Gastrointestinal stromal tumors (GISTs) are the most common mesenchymal neoplasias of the gastrointestinal (GI) tract. Mesenchymal tumors of the GI tract represent 1% of the primary GI tumors, but most of the mesenchymal tumors fall into the GIST category. Approximately 70% of the tumors have their origin in the stomach, and 20% originate from the small intestine but can also occur in other parts of the gastrointestinal tract and are occasionally found in the omentum, mesentery, and peritoneum. GISTs have a wide clinical spectrum from benign incidentally found lesions to large tumors. Positron emission tomography (PET) using 18F-fluorodeoxyglucose (FDG) has been used successfully for staging and follow-up examinations in cancer patients.
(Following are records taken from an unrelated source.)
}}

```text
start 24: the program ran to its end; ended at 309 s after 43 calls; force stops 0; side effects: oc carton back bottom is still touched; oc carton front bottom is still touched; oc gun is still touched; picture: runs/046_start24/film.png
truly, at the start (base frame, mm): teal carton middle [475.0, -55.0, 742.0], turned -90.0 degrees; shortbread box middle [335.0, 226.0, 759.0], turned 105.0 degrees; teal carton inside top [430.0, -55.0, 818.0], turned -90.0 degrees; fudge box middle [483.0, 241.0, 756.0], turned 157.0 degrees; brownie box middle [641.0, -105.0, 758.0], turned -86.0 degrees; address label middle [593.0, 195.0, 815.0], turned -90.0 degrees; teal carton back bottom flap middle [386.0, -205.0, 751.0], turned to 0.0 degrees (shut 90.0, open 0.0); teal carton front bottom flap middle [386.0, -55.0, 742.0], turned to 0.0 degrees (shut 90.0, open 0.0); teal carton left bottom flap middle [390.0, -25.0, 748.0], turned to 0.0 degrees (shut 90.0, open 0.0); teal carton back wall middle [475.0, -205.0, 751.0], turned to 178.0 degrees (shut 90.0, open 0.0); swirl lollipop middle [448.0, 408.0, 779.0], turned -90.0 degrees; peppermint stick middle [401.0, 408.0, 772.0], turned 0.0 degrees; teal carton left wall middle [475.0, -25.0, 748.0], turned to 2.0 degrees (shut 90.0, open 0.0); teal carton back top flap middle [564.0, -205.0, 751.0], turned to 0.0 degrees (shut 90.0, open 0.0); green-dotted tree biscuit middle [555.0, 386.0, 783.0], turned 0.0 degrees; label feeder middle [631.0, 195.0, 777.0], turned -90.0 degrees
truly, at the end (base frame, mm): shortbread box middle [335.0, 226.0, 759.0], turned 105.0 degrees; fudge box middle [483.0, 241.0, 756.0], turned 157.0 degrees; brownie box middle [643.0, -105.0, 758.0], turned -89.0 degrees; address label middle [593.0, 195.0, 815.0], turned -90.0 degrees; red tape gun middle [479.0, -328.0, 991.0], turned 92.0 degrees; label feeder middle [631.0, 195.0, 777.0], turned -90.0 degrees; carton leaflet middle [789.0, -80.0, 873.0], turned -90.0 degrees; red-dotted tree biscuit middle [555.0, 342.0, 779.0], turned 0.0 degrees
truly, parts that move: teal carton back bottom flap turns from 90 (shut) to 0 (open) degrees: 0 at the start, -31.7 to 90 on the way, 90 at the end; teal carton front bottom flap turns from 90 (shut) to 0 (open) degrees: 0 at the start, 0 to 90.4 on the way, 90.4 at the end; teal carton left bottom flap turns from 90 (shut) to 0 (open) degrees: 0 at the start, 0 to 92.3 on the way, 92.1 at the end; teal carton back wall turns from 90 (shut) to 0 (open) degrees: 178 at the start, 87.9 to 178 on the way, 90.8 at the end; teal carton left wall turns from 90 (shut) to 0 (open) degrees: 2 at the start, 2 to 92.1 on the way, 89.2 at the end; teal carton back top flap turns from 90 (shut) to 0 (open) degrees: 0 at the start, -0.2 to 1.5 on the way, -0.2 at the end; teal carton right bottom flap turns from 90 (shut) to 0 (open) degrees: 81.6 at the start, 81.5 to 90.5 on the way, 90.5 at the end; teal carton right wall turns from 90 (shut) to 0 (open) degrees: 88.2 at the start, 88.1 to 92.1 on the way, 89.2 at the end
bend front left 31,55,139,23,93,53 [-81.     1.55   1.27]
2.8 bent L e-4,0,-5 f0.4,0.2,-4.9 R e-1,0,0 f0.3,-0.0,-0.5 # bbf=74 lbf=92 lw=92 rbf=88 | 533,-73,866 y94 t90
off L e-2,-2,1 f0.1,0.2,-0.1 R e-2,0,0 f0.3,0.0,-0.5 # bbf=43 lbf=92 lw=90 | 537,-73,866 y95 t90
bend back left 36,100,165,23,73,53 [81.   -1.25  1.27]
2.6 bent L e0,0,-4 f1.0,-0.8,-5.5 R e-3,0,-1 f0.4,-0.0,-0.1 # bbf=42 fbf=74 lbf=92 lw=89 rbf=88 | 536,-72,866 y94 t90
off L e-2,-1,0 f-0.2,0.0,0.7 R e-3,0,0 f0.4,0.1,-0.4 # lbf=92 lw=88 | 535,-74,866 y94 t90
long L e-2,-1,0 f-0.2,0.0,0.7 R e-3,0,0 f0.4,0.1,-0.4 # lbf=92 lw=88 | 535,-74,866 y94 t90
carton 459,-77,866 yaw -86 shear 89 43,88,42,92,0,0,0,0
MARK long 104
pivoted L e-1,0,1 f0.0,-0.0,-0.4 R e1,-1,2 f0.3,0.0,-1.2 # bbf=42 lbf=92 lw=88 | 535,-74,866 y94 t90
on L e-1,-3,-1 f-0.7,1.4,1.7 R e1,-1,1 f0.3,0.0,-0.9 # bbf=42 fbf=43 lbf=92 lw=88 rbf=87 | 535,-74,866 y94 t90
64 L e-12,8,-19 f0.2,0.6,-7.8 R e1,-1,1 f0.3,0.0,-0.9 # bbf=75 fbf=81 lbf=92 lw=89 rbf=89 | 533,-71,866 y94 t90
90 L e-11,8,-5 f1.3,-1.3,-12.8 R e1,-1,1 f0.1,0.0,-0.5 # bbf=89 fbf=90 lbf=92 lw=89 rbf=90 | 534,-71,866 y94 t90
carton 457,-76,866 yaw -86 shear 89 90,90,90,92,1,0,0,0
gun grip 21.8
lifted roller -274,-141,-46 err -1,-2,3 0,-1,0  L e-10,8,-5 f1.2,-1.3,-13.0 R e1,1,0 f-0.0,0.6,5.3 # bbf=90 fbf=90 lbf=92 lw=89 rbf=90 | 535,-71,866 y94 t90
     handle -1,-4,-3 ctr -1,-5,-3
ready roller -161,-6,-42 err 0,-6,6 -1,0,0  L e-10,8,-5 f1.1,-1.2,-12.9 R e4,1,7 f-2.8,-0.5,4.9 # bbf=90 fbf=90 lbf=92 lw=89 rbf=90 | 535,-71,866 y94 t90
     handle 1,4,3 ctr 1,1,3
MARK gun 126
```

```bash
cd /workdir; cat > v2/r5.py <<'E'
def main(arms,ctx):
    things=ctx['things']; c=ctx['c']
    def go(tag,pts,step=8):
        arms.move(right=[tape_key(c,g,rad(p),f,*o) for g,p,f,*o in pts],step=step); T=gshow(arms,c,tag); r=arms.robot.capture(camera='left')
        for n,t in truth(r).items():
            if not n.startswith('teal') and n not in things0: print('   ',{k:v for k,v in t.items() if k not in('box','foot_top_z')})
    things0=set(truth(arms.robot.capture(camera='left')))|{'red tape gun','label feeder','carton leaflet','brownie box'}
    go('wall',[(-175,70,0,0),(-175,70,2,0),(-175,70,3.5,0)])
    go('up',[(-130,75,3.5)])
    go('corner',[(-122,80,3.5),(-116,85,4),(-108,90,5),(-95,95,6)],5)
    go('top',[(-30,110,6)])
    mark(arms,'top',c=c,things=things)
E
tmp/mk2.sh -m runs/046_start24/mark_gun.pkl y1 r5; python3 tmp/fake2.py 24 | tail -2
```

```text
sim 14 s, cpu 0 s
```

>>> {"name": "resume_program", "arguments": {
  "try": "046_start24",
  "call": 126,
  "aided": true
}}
This tomography using FDG provides physiologic information that enables cancer to be diagnosed on the basis of altered tissue metabolism. FDG-PET is more accurate in staging and re-staging FDG-avid cancer than ceCT examinations. FDG-PET does not depict all GIST lesions compared to ceCT scans. However, there is a significant correlation between the FDG uptake and the mitotic index of the GIST cells. Regarding the prognostic relevance of the mitotic index in GIST, FDG-PET can provide a significant impact on the further outcome of GIST patients. Morphological imaging with contrast-enhanced computed tomography (ceCT) is widely used to localize GIST as well as in determining the size and possibly revealing the presence of secondary localizations. Furthermore, ceCT is routinely used to monitor tumor response in patients with GIST.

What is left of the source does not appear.